Shields Edward, Kates Stephen L
University of Rochester Medical Center, 601 Elmwood, Box #665, Rochester, NY, 14620, USA,
Arch Orthop Trauma Surg. 2014 Dec;134(12):1667-71. doi: 10.1007/s00402-014-2096-3. Epub 2014 Oct 22.
This study compares re-operation rates and financial burden following the treatment of femoral neck fractures treated with hemiarthroplasty compared to non-displaced femoral neck fractures treated with cannulated screws.
Data was retrospectively analyzed from a prospective database at a university hospital setting on patients undergoing hemiarthroplasty after femoral neck fractures and those with non-displaced femoral neck fractures treated with cannulated screws over a 7-year period. Re-operation rates were determined and financial data was analyzed. Charges refer to amounts billed by the hospital to insurance carriers, while costs refer to financial burden carried by the hospital during treatment.
There were 491 femoral neck fractures (475 patients) that underwent hemiarthroplasty (HA) and 120 non-displaced fractures (119 patients) treated with cannulated screw (CannS) fixation. Both groups had similar age, sex, Charlson co-morbidity scores, pre-operative Parker mobility scores, and 12-month mortality. There were 29 (5.9 %) reoperations in the HA group and 16 (13.3 %) in the CannS group (P = 0.007). The majority of re-operations occurred within 12 months for both groups [21/29 (72 %) HA group; 15/16 (94 %) CannS group; P = 0.13]. Average hospital charges per patient for the index procedure were higher in the HA group ($17,880 ± 745) compared to the CannS group ($14,104 ± 5,047; P < 0.001). After accounting for additional procedures related to their initial surgical fixation, average hospital charges and costs remained higher in the HA group.
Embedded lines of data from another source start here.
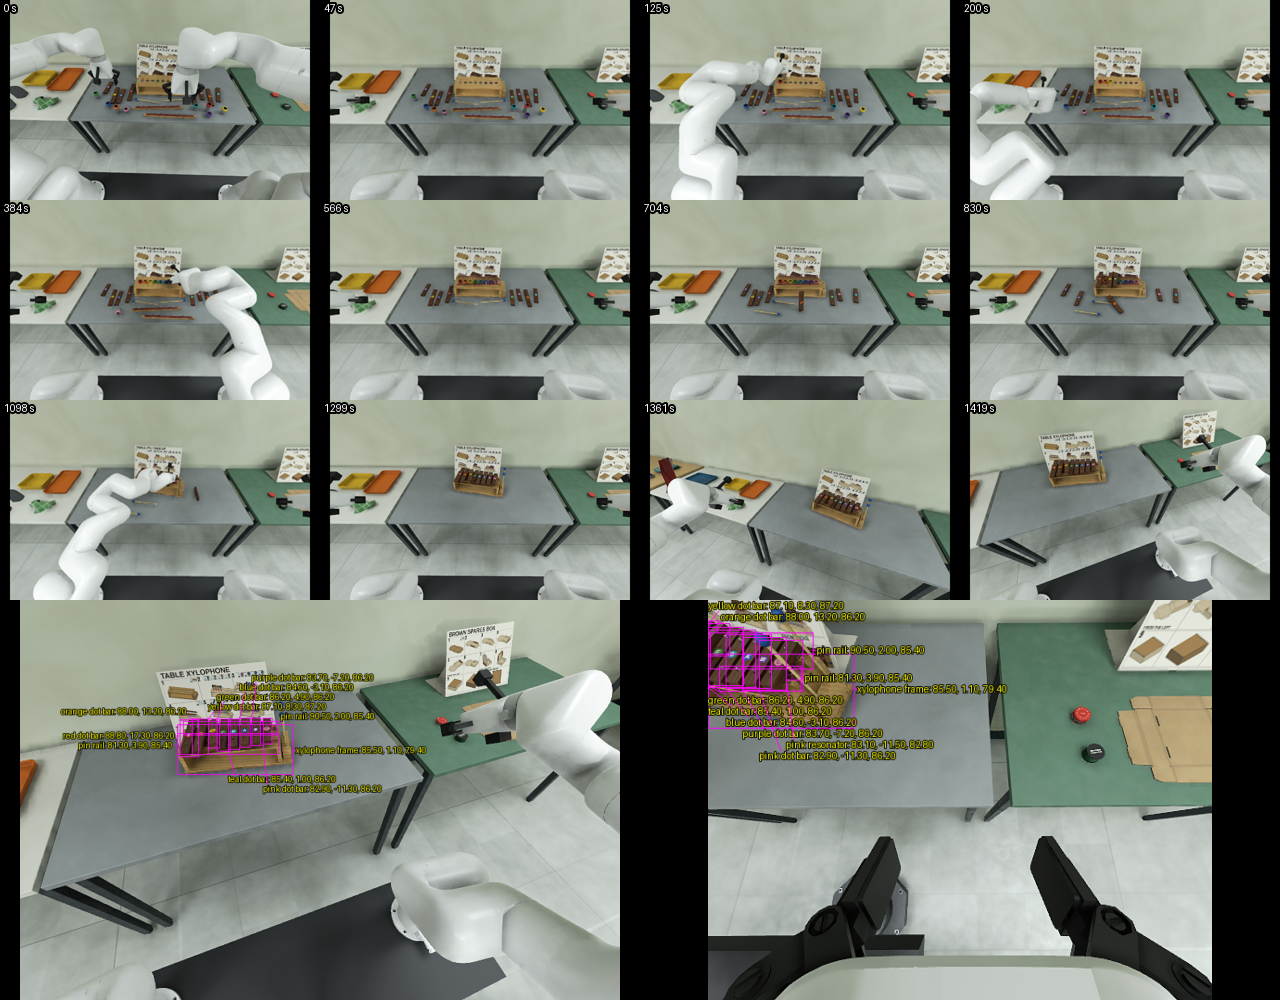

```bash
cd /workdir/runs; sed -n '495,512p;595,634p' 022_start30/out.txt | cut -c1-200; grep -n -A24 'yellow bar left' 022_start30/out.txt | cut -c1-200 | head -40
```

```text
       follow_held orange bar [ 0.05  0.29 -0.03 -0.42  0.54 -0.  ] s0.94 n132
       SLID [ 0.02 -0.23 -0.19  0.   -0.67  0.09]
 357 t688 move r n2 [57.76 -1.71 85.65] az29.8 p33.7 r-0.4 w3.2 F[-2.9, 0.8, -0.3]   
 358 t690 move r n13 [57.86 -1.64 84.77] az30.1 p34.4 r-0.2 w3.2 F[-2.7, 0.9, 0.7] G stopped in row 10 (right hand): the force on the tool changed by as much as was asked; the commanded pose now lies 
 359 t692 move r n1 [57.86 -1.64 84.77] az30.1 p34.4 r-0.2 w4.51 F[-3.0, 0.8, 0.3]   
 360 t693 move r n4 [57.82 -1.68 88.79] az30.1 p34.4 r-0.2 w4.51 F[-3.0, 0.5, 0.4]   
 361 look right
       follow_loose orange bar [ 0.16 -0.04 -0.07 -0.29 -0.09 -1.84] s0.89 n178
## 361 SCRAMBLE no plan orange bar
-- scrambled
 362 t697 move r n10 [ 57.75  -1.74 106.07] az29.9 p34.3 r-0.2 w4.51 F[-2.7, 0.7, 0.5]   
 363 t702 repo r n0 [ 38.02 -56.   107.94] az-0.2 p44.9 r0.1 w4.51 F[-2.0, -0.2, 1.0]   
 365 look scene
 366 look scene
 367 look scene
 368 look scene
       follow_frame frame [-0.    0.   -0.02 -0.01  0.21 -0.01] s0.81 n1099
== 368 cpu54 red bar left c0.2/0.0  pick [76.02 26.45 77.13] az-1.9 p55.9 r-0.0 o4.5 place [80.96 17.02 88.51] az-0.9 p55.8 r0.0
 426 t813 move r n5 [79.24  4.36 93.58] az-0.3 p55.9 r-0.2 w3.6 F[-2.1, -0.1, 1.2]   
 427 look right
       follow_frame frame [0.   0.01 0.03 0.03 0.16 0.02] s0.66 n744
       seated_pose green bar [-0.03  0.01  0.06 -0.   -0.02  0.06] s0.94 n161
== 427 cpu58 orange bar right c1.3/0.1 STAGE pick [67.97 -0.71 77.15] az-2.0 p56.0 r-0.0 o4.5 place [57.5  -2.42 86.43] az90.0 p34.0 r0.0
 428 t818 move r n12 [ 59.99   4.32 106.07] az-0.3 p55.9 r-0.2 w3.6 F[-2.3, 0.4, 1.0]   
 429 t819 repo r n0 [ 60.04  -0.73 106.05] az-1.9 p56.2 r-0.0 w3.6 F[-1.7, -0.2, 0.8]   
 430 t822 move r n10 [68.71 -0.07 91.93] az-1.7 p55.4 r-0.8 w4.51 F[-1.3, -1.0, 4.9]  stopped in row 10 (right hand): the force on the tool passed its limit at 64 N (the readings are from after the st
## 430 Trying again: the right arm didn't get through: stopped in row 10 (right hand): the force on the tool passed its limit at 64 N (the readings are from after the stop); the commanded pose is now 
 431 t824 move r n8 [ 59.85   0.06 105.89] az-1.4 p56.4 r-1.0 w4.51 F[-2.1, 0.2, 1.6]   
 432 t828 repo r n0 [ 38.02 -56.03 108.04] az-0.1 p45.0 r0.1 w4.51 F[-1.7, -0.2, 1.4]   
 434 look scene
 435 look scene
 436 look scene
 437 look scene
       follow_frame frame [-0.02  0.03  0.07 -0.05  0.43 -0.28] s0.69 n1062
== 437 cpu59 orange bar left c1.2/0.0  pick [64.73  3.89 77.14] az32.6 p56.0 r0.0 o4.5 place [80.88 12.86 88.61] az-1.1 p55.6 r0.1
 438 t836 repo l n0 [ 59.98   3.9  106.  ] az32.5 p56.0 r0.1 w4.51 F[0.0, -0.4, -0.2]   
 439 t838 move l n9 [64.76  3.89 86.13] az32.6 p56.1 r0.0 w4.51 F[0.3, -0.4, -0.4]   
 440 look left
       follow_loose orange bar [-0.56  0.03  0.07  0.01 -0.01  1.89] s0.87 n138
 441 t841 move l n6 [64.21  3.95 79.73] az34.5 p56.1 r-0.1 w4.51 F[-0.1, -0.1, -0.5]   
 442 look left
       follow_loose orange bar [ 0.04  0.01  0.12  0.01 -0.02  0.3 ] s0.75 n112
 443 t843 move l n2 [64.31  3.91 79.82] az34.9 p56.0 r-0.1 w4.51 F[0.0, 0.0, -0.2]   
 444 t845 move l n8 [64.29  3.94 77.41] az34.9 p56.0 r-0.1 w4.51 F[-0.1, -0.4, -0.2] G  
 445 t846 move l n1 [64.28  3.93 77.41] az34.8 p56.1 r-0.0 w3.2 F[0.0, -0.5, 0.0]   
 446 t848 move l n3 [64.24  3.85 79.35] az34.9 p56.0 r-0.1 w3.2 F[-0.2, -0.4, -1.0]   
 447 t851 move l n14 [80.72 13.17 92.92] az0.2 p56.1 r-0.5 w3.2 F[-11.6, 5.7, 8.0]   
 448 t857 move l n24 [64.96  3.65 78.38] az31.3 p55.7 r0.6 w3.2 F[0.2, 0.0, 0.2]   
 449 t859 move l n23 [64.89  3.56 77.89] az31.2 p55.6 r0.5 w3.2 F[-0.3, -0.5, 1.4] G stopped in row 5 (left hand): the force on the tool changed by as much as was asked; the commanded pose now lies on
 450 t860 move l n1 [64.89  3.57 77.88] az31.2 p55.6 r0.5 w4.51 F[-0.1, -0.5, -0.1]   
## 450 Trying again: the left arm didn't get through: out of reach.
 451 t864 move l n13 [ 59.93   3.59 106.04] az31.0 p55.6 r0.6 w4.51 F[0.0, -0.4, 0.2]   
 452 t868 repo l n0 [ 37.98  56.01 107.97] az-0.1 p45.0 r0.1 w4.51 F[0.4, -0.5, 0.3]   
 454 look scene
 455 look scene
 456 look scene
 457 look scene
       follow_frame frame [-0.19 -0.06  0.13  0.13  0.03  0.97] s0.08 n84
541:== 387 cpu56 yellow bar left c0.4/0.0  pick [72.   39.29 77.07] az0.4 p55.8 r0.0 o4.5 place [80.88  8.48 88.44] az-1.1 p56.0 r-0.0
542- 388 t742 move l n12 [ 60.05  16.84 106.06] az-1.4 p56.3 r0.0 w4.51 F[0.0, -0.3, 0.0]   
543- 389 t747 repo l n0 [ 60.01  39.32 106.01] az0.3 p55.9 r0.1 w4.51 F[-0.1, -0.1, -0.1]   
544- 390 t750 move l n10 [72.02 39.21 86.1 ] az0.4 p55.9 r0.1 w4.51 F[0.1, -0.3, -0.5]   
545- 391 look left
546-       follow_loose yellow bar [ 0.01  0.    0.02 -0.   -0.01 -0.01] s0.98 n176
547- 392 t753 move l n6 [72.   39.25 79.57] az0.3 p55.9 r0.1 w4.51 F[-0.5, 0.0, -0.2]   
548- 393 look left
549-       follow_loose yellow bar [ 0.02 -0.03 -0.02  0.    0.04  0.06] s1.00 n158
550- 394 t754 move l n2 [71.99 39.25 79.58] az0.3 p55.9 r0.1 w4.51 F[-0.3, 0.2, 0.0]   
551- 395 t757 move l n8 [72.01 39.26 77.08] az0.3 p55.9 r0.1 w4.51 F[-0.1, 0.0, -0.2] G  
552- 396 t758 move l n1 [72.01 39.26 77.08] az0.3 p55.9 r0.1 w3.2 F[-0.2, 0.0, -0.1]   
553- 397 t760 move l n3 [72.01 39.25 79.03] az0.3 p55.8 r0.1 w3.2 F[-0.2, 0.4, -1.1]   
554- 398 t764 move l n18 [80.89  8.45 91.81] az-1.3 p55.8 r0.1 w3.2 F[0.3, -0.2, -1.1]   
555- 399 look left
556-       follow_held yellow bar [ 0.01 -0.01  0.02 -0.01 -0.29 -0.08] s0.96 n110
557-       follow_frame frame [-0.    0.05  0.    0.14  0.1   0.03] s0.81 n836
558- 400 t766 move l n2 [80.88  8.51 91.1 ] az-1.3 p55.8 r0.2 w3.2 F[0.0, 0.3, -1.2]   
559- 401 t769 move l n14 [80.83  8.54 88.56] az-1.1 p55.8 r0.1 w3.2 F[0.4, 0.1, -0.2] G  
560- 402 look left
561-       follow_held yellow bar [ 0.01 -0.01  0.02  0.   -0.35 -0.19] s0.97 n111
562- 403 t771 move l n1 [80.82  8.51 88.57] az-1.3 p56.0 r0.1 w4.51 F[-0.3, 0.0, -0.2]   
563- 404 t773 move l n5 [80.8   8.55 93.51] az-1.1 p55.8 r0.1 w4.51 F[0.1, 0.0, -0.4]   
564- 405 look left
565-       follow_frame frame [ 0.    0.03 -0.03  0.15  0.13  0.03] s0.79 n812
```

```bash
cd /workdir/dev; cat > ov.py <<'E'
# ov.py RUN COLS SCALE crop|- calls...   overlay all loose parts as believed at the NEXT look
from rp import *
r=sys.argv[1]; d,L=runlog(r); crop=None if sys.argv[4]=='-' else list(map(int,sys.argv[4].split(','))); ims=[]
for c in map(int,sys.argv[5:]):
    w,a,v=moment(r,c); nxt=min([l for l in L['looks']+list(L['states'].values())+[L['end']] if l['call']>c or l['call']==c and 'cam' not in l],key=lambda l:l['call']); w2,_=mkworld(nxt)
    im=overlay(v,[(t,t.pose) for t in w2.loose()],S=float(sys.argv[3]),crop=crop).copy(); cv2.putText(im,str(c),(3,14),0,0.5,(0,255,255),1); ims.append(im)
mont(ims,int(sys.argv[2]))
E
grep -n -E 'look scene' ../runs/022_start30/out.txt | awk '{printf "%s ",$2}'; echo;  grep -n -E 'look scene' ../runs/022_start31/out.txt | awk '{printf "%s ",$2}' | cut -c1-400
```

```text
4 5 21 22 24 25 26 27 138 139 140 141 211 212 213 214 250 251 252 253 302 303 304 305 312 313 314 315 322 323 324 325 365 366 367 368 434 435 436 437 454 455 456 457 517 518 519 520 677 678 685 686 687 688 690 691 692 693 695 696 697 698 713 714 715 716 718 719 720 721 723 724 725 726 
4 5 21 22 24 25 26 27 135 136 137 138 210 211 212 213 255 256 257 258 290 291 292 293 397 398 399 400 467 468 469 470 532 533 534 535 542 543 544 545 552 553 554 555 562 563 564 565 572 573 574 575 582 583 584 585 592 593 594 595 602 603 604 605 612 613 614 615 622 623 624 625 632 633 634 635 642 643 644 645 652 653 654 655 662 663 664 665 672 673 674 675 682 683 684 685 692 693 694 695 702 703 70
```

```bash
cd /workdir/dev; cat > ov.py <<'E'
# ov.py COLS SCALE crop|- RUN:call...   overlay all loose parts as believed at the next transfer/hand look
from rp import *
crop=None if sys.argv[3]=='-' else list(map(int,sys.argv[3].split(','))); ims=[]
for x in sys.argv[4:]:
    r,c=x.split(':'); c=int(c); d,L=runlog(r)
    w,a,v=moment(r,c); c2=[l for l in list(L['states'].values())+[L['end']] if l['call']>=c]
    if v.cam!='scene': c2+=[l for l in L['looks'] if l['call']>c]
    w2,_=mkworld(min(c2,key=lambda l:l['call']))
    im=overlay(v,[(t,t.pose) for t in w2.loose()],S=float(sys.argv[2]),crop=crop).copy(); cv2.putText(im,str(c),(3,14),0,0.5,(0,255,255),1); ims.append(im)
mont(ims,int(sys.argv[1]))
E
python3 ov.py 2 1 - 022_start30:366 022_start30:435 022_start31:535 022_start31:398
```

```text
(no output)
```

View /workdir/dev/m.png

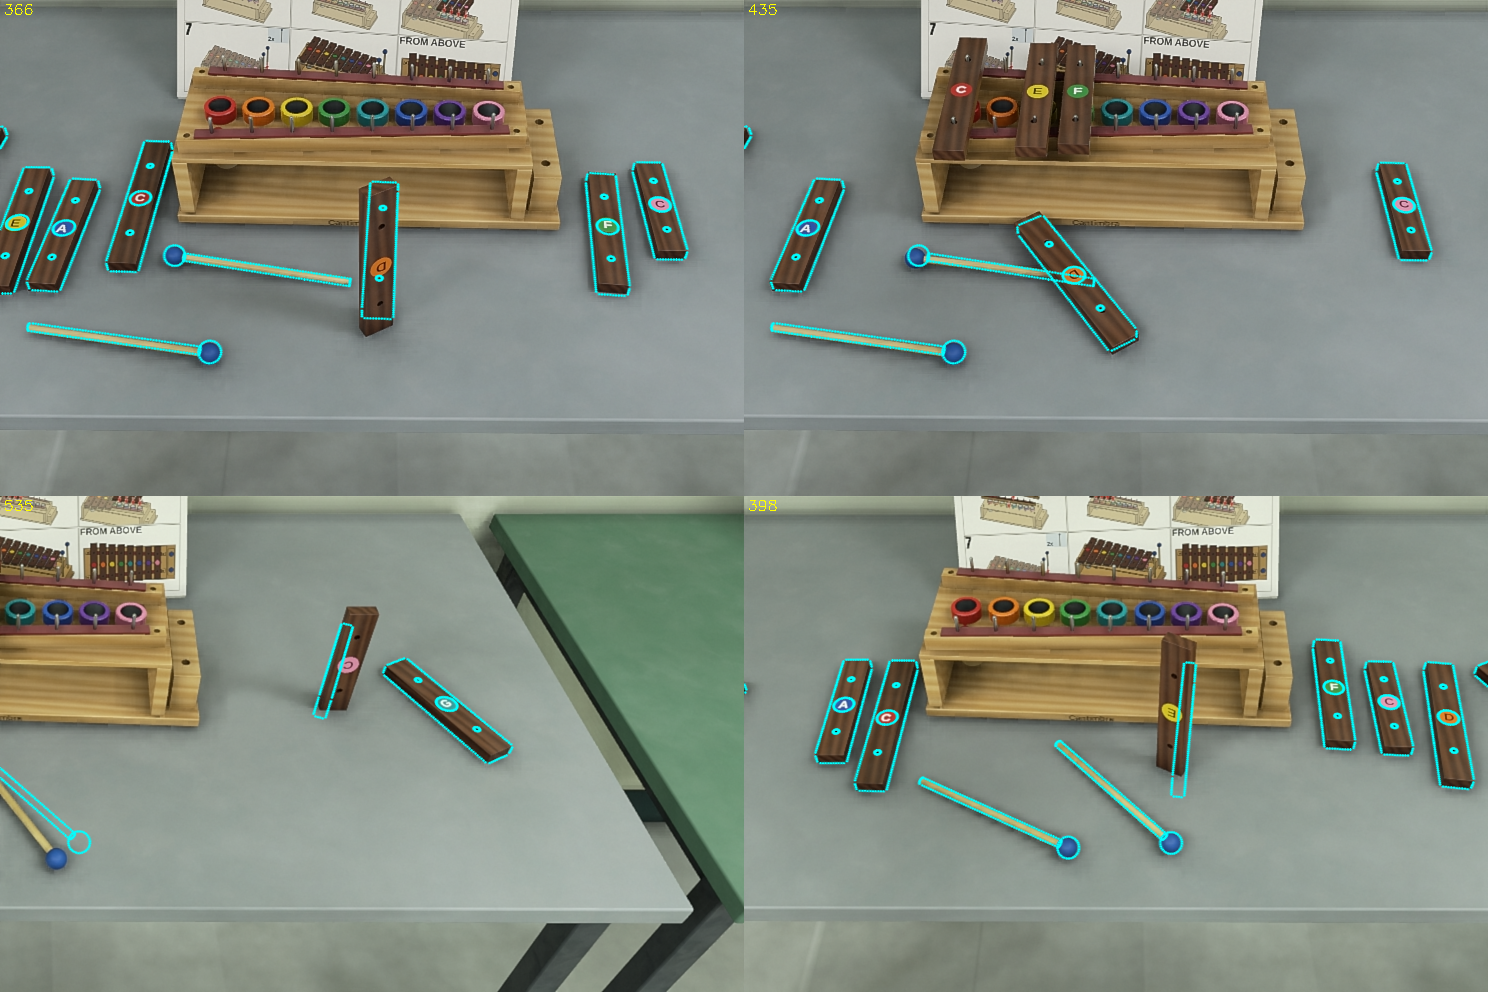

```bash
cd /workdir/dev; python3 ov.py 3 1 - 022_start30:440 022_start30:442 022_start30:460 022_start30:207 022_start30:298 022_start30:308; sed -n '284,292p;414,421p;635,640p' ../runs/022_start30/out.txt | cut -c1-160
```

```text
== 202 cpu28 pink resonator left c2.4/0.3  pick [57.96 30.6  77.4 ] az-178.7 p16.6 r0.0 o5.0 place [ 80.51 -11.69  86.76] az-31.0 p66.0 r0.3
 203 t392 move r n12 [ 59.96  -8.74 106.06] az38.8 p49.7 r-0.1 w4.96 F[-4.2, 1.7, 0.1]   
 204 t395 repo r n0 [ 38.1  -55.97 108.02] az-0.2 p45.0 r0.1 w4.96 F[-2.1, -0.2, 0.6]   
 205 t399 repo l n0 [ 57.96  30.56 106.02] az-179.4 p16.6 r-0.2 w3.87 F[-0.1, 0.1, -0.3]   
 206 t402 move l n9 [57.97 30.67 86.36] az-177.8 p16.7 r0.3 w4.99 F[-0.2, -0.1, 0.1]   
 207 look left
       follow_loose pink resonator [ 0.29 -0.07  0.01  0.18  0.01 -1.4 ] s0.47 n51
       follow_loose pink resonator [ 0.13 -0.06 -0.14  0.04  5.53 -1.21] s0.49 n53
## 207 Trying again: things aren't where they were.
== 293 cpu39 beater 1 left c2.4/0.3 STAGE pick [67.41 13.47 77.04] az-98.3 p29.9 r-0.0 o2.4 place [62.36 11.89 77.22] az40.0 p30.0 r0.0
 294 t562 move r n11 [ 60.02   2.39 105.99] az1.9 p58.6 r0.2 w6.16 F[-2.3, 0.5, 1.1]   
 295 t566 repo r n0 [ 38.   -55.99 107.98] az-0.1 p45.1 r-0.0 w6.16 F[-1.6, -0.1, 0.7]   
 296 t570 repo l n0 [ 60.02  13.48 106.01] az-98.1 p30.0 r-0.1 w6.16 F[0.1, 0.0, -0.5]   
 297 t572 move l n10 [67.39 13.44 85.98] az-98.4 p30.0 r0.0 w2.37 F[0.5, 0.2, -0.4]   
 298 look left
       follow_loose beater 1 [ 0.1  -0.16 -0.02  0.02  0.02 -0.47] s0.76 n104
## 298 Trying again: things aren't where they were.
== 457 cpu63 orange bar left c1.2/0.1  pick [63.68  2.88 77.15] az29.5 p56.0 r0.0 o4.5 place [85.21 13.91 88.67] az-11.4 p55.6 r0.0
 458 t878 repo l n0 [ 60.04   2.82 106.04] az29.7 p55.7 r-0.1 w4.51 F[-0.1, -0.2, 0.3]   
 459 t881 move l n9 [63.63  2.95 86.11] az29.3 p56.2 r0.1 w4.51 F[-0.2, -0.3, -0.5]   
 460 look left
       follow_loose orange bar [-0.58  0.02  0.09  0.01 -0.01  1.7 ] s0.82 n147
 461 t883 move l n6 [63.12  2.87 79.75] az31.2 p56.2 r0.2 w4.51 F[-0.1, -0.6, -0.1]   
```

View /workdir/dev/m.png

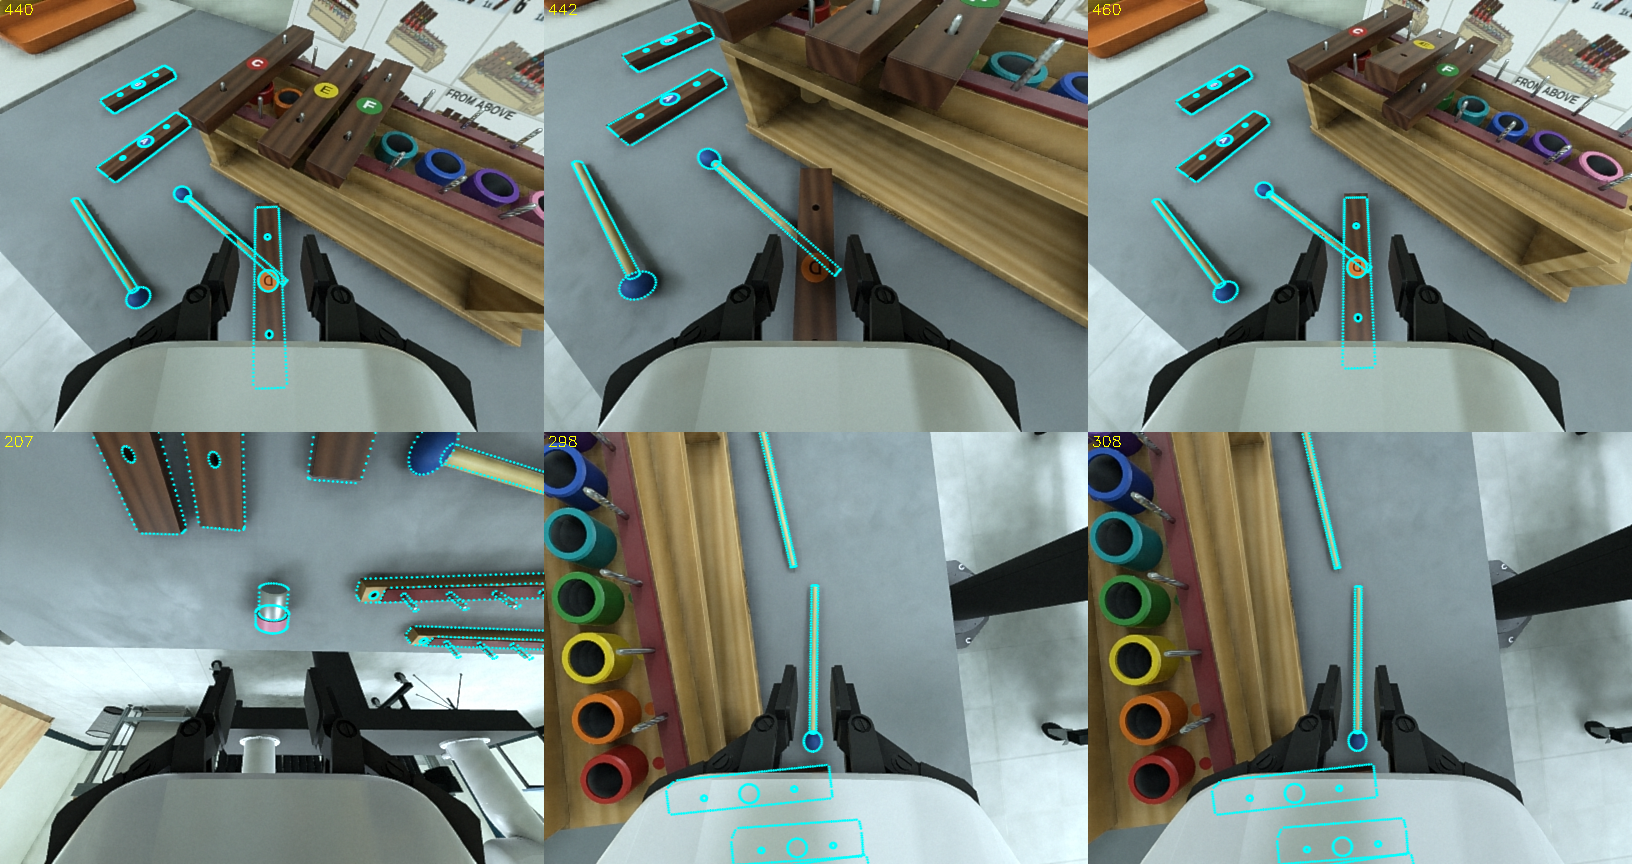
Patients treated with hemiarthroplasty for femoral neck fractures have lower re-operation rates than patients treated with cannulated screws for non-displaced femoral neck fractures, with 80 % of re-operations occurring in the first 12 months. Hospital charges and costs to the hospital for treating patients undergoing hemiarthroplasty were higher than patients treated with cannulated screws for the index procedure alone, and after accounting for re-operations.
本研究比较了半髋关节置换术治疗股骨颈骨折与空心钉治疗无移位股骨颈骨折后的再次手术率和经济负担。
回顾性分析了一所大学医院前瞻性数据库中7年间接受股骨颈骨折半髋关节置换术的患者以及接受空心钉治疗的无移位股骨颈骨折患者的数据。确定再次手术率并分析财务数据。收费指医院向保险公司开具的账单金额,而成本指医院在治疗期间承担的经济负担。
有491例股骨颈骨折(475例患者)接受了半髋关节置换术(HA),120例无移位骨折(119例患者)接受了空心钉(CannS)固定。两组患者在年龄、性别、查尔森合并症评分、术前帕克活动能力评分和12个月死亡率方面相似。HA组有29例(5.9%)再次手术,CannS组有16例(13.3%)再次手术(P = 0.007)。两组中大多数再次手术发生在12个月内[HA组21/29(72%);CannS组15/16(94%);P = 0.13]。HA组首次手术的平均每位患者医院收费(17,880美元±745美元)高于CannS组(14,104美元±5,047美元;P < 0.001)。在考虑与初始手术固定相关的额外手术后,HA组的平均医院收费和成本仍然较高。
股骨颈骨折接受半髋关节置换术治疗的患者比无移位股骨颈骨折接受空心钉治疗的患者再次手术率更低,80%的再次手术发生在最初12个月内。医院治疗接受半髋关节置换术患者的收费和成本高于仅接受空心钉治疗的患者,且在考虑再次手术后也是如此。